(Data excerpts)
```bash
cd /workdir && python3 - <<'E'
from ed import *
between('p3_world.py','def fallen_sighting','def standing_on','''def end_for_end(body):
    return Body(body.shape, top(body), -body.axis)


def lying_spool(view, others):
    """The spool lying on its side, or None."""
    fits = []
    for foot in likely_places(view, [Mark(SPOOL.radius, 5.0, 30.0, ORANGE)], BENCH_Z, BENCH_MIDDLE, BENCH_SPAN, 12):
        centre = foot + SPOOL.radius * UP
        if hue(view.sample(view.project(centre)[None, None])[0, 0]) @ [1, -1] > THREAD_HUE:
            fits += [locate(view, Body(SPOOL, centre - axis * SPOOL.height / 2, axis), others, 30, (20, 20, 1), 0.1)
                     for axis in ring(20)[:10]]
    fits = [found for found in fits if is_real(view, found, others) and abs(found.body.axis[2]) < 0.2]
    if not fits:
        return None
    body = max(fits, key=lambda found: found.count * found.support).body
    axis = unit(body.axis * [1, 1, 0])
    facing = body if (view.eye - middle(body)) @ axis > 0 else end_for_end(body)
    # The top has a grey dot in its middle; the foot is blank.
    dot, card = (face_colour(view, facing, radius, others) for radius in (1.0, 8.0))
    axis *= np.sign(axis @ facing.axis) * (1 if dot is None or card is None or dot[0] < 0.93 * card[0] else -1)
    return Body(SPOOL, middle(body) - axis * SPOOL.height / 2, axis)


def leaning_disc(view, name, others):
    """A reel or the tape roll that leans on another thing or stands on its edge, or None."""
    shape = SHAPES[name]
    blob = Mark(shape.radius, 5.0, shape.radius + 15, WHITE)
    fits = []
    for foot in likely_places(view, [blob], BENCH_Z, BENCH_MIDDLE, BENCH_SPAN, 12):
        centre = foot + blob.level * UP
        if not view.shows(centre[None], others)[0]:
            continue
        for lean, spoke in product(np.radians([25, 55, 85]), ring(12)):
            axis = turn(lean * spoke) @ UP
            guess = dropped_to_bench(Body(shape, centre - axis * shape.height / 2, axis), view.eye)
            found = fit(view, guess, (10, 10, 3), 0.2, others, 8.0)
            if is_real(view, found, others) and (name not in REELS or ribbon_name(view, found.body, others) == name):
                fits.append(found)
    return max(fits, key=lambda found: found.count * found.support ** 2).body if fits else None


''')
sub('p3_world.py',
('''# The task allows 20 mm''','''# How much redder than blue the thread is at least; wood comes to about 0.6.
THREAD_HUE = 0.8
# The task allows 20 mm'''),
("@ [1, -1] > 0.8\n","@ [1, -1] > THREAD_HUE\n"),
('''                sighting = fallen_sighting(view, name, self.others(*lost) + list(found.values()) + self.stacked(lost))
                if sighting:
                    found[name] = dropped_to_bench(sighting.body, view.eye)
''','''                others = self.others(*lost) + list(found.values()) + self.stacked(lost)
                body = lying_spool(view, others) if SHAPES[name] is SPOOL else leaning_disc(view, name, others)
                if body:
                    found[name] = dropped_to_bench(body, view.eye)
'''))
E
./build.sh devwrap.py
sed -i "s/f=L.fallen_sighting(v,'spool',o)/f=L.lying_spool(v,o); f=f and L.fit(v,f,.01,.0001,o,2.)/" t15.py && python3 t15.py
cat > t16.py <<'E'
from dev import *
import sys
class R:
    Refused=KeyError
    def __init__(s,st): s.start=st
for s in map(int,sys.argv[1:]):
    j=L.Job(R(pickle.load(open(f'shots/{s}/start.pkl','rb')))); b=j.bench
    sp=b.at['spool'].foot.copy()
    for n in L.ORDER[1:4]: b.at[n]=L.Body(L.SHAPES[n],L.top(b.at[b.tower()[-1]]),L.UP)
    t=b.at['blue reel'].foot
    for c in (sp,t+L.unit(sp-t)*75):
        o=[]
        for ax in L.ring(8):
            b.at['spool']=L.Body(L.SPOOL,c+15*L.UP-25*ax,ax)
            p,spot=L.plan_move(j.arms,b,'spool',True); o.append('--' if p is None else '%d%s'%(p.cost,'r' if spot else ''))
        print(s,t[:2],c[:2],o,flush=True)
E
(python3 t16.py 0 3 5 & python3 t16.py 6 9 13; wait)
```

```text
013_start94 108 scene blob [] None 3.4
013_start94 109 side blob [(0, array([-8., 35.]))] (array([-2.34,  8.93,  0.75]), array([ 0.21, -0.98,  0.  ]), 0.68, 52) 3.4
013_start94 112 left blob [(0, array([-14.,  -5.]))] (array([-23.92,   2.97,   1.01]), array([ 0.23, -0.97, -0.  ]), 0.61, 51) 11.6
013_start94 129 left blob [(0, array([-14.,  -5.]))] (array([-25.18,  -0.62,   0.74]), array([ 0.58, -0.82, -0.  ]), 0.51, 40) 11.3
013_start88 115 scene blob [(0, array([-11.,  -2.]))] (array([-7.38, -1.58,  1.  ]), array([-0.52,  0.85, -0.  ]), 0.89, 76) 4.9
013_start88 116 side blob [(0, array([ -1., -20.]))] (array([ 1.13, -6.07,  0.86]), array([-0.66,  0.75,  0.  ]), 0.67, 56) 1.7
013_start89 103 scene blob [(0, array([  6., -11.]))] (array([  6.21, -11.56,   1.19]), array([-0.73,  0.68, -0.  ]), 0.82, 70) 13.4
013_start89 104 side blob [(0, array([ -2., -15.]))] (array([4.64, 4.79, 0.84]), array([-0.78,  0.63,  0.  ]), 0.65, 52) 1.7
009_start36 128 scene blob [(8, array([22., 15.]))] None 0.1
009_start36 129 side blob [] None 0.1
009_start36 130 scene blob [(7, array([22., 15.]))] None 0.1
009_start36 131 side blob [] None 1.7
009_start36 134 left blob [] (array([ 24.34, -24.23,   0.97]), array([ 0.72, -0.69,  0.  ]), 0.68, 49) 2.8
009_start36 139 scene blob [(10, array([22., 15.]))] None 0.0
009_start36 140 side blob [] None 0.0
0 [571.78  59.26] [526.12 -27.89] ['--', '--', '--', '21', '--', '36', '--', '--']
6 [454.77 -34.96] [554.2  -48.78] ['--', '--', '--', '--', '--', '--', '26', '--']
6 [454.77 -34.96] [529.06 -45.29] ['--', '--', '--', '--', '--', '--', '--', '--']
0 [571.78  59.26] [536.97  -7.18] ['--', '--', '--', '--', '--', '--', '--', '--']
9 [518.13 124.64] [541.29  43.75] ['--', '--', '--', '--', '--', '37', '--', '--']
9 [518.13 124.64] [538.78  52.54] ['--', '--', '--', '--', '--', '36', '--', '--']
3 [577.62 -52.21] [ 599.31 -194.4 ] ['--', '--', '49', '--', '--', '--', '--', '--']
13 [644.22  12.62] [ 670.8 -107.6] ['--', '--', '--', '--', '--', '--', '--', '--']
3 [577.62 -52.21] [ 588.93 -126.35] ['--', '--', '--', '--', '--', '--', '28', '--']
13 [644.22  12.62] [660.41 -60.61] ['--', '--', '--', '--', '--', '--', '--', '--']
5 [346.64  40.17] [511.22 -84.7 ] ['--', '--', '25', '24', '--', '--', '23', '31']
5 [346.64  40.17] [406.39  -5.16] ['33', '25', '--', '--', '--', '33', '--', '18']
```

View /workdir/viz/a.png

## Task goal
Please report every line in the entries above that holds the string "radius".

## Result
    for foot in likely_places(view, [Mark(SPOOL.radius, 5.0, 30.0, ORANGE)], BENCH_Z, BENCH_MIDDLE, BENCH_SPAN, 12):
        centre = foot + SPOOL.radius * UP
    dot, card = (face_colour(view, facing, radius, others) for radius in (1.0, 8.0))
    blob = Mark(shape.radius, 5.0, shape.radius + 15, WHITE)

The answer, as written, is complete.